It’s been getting kind of serious in here lately. And yesterday was a serious day. I want to change gears and add some funny to this blog. Hopefully you’ll laugh, commiserate, or just enjoy my rant.
So, in no particular order, here are some of the little, mundane things that annoy the tar out of me:
1. People who don’t put their grocery cart in the cart collection space when they are done. Because then the wind blows it into MY car and now I have a dent or a door ding. People like you are the reason the rest of us can’t have nice things. (And as one who could also stand to lose a few pounds myself: sir or madam, you could use the extra 15 foot walk. Just sayin’.)

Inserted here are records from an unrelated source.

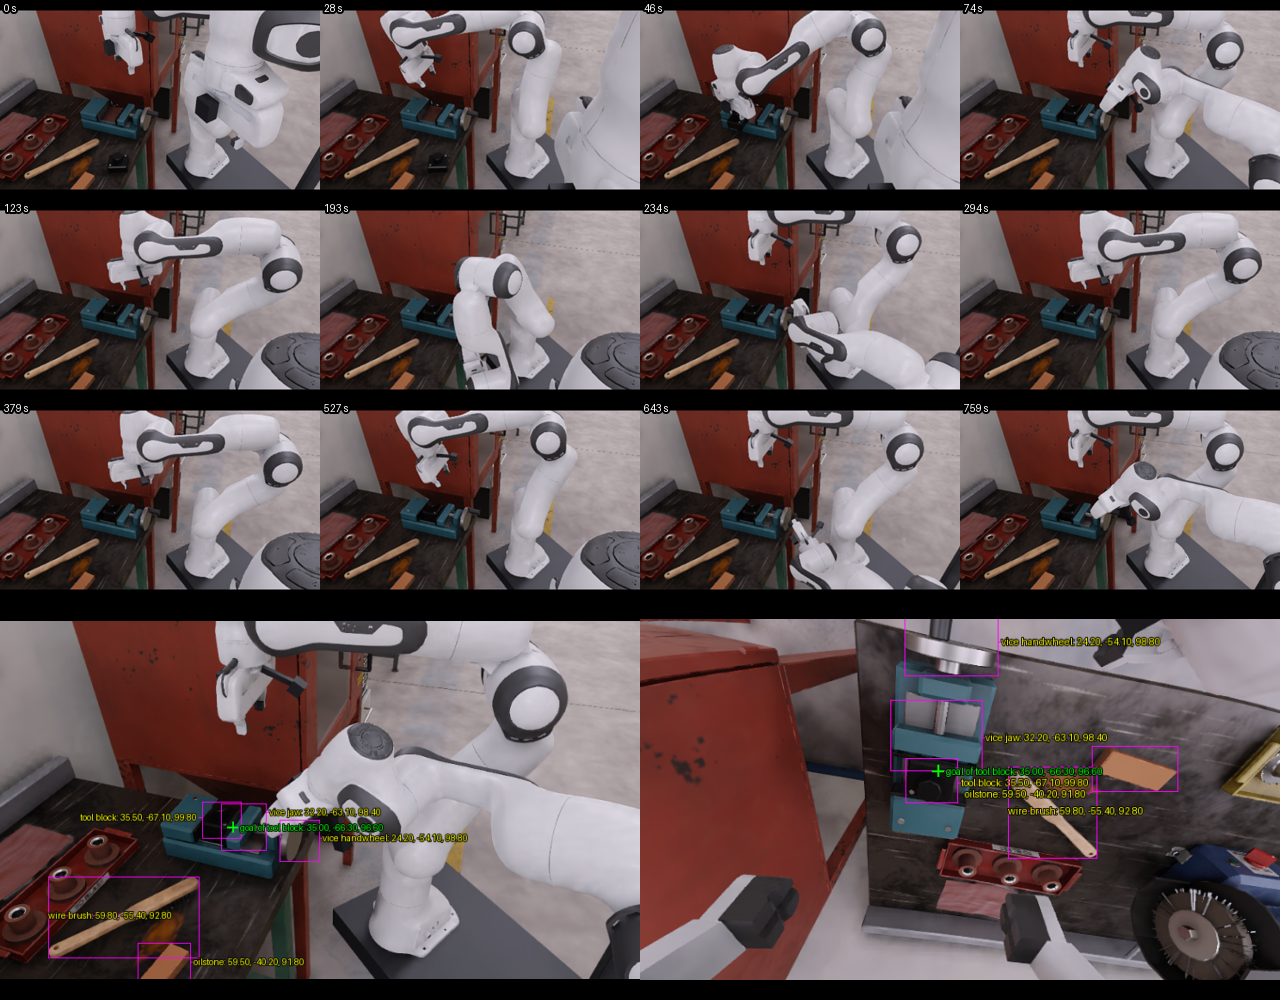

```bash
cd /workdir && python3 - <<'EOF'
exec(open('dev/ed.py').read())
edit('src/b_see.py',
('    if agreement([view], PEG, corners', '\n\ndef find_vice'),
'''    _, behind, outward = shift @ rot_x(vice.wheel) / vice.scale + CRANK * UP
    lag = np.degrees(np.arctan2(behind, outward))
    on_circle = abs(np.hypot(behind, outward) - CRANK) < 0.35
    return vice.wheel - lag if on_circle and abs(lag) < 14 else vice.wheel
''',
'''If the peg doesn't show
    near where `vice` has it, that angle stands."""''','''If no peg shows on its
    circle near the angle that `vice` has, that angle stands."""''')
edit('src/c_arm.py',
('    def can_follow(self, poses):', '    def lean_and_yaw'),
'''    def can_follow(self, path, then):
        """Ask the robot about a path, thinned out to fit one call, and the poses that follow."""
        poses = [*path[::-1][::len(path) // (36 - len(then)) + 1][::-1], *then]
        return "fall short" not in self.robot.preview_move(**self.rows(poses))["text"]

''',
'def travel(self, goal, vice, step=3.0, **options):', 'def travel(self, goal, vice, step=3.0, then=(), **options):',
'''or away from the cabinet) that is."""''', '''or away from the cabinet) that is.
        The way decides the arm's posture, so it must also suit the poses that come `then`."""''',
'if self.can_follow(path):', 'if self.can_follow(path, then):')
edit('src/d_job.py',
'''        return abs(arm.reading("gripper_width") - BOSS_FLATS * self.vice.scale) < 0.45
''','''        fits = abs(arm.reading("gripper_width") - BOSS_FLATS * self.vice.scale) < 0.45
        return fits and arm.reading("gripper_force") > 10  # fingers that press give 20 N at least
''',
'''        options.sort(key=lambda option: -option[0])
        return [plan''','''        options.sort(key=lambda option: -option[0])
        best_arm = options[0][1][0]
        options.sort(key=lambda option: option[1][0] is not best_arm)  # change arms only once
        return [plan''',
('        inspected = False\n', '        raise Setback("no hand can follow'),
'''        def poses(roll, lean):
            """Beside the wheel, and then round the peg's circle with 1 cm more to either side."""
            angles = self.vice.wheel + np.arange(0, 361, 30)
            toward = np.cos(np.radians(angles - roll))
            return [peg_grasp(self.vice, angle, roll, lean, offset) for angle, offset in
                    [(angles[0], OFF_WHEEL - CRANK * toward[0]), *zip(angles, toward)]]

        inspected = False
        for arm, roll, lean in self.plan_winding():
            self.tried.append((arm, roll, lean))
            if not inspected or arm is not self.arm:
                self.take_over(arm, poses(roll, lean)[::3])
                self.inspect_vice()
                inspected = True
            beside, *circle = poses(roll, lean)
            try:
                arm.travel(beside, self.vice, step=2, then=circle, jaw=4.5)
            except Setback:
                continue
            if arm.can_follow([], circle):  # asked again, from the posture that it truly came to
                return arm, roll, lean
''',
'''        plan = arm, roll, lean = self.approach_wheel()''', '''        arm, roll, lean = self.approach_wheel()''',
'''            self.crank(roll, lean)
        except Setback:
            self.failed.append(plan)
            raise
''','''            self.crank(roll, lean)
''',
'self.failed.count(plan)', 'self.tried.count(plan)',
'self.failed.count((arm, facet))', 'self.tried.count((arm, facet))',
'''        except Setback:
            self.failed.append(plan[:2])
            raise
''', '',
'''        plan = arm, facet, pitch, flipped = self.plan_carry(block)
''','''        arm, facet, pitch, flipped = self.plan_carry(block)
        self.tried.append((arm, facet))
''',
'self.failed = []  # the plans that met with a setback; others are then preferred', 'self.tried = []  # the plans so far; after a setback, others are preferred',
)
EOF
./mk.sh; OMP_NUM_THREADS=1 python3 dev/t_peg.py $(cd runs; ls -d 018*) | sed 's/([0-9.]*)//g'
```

2. When every song on the way to work is crap. Yes, I know in the era of mp3, I should be in total control of what I listen to in the car, but a) Hyundai added the aux jack in the model year after my car, b) sometimes you just like to be surprised with something old you haven’t heard in a while or something new you haven’t discovered yet, and c) then what am I paying XM for if I’m not listening. But when it’s all James Taylor, bad Poison (Every Rose Has Its Thorns, anyone?) and that damn Goo Goo Dolls song from that movie with Nicolas Cage and Meg Ryan, it just starts the day off in a bad, bad way.
3. Thong underwear. If you’re noticing that I have a panty line, my question to you is why are you looking at my ass, anyway?
4. Lipstick that does not stay true to the tube color and sprouts ghastly yellow undertones on my lips. Because THAT helps my teeth look whiter.
5. When I answer a call for the pharmacist by saying (clearly, not slurred or mumbled), “This is the pharmacist” and the person on the other end says, “Is this the pharmacist?”
6. Running out of wine or whine.
7. Store clerks who wrinkle the pages of my crisp, brand-new magazine, newspaper, or book while checking me out. If I wanted the creased-up, battered copy everyone has already pawed through, I’d buy it, thanks.
8. The iced tea conundrum. They bring you a glass with one lemon wedge. And then endless refills. But no additional lemon wedge. If I needed/used one with the first glass, don’t I need another one each time? One glass of tea = one lemon wedge. I am no math whiz, but even I can balance that equation.
8a. Servers who let you get down to the last drops of melted ice, lemon pulp, and tea leaf residue without coming by to offer a refill or fresh glass.
9. That there is never anything on TV when I finally have time to watch some. Yeah, yeah, DVR-schmiVR. That would require me to look at a schedule and program it and shit. If I could outsource this one to the cats, I’d have done it already.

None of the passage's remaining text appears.